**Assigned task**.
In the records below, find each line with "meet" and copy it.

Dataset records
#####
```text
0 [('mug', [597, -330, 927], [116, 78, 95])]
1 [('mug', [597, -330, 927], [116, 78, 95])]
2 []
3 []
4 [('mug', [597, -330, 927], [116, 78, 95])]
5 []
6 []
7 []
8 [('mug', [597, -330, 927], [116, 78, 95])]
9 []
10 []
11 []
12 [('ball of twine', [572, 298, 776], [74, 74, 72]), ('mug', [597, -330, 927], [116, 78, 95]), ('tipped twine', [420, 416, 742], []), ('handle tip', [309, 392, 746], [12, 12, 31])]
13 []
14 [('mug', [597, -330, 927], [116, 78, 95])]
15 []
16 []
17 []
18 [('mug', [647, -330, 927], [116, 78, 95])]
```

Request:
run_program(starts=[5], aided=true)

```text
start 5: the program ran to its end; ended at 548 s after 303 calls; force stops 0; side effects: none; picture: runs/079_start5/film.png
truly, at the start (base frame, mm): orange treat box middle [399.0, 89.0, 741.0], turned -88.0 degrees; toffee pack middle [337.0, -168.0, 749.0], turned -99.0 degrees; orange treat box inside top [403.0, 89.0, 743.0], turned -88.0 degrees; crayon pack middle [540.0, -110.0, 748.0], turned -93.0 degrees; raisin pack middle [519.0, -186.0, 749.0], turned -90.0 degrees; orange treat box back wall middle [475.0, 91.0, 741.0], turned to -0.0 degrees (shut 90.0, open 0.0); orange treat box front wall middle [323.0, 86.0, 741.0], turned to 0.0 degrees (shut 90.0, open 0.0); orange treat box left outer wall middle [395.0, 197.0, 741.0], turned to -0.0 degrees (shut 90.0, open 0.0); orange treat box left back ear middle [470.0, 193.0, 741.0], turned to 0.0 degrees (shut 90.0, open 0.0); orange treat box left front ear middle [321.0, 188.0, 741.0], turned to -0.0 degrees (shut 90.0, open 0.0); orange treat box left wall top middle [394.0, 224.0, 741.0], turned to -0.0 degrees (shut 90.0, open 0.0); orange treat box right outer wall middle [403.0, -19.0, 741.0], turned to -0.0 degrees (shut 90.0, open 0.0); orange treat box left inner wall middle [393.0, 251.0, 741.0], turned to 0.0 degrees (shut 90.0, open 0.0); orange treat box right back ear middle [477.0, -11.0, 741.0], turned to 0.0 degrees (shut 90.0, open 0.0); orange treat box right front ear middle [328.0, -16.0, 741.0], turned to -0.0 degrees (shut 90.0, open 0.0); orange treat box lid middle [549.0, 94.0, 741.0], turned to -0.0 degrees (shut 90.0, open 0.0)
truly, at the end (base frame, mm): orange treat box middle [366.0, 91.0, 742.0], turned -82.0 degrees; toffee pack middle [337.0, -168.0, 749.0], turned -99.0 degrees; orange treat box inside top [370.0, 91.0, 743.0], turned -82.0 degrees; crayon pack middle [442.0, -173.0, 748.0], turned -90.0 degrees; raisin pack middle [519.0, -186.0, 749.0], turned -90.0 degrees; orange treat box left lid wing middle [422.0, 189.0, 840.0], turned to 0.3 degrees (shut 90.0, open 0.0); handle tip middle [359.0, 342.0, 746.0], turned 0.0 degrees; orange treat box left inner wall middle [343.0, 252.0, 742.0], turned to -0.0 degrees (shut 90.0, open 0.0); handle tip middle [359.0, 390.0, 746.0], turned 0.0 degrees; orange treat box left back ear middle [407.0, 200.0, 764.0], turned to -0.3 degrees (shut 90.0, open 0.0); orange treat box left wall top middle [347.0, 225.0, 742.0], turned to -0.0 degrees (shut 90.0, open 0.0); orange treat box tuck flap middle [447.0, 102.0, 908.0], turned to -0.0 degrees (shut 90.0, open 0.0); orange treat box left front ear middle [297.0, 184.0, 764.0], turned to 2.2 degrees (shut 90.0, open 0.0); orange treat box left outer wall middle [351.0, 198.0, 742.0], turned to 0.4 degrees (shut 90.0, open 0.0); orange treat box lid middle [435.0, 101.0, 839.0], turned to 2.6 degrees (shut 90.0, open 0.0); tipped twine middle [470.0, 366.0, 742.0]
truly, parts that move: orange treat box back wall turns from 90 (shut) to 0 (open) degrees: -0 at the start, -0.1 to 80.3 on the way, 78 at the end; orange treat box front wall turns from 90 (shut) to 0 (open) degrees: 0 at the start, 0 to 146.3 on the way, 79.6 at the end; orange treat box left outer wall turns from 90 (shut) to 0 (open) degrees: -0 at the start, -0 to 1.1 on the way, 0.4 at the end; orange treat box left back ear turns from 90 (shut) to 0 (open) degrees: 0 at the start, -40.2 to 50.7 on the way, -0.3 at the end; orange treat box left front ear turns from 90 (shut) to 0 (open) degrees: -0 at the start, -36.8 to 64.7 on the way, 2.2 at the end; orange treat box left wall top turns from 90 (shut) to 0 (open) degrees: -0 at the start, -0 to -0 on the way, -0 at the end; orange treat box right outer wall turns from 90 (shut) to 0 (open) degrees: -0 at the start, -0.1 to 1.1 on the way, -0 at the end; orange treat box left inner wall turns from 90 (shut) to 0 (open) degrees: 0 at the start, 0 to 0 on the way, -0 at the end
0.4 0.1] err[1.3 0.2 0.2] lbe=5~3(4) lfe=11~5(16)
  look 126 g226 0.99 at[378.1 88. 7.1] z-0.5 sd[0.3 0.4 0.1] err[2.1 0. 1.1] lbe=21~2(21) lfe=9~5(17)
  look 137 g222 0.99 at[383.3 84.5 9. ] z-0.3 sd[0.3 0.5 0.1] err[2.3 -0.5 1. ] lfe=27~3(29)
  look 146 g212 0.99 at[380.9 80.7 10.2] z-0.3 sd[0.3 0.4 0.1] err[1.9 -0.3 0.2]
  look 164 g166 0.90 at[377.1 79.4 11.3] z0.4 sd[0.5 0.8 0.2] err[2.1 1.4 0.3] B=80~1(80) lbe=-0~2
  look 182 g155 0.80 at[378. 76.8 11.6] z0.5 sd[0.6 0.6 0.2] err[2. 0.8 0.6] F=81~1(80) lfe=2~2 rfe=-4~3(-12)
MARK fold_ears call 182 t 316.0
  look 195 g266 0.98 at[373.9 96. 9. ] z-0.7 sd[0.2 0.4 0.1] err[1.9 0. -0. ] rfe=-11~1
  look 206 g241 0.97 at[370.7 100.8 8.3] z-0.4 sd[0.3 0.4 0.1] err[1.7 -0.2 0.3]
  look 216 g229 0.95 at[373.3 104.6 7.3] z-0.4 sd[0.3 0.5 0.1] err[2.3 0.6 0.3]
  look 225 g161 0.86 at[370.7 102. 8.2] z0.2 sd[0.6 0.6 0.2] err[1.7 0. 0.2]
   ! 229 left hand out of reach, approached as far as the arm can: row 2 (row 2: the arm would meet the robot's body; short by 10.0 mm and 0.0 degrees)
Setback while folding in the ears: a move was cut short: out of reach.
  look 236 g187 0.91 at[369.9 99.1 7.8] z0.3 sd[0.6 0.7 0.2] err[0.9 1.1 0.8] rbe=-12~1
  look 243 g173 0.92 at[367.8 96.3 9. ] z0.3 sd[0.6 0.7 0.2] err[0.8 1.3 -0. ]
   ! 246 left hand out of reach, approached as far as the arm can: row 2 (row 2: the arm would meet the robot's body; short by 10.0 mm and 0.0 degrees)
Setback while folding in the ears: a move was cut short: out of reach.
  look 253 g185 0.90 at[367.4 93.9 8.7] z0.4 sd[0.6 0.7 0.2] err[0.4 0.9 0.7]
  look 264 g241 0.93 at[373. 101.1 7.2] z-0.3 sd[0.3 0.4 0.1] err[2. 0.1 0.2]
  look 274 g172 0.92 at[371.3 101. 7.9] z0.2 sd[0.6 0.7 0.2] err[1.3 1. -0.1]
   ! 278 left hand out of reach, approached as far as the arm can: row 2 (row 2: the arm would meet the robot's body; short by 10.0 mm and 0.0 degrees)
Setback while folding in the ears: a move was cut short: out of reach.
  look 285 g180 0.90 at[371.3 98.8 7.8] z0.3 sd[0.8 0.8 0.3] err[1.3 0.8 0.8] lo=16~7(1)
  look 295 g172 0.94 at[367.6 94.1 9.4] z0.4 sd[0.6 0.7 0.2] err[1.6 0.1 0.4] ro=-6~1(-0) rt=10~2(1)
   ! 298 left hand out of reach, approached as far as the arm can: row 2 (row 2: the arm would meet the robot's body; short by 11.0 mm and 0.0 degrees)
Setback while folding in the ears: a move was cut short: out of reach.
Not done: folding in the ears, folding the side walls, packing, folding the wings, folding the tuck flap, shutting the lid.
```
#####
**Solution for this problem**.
   ! 229 left hand out of reach, approached as far as the arm can: row 2 (row 2: the arm would meet the robot's body; short by 10.0 mm and 0.0 degrees)
   ! 246 left hand out of reach, approached as far as the arm can: row 2 (row 2: the arm would meet the robot's body; short by 10.0 mm and 0.0 degrees)
   ! 278 left hand out of reach, approached as far as the arm can: row 2 (row 2: the arm would meet the robot's body; short by 10.0 mm and 0.0 degrees)
   ! 298 left hand out of reach, approached as far as the arm can: row 2 (row 2: the arm would meet the robot's body; short by 11.0 mm and 0.0 degrees)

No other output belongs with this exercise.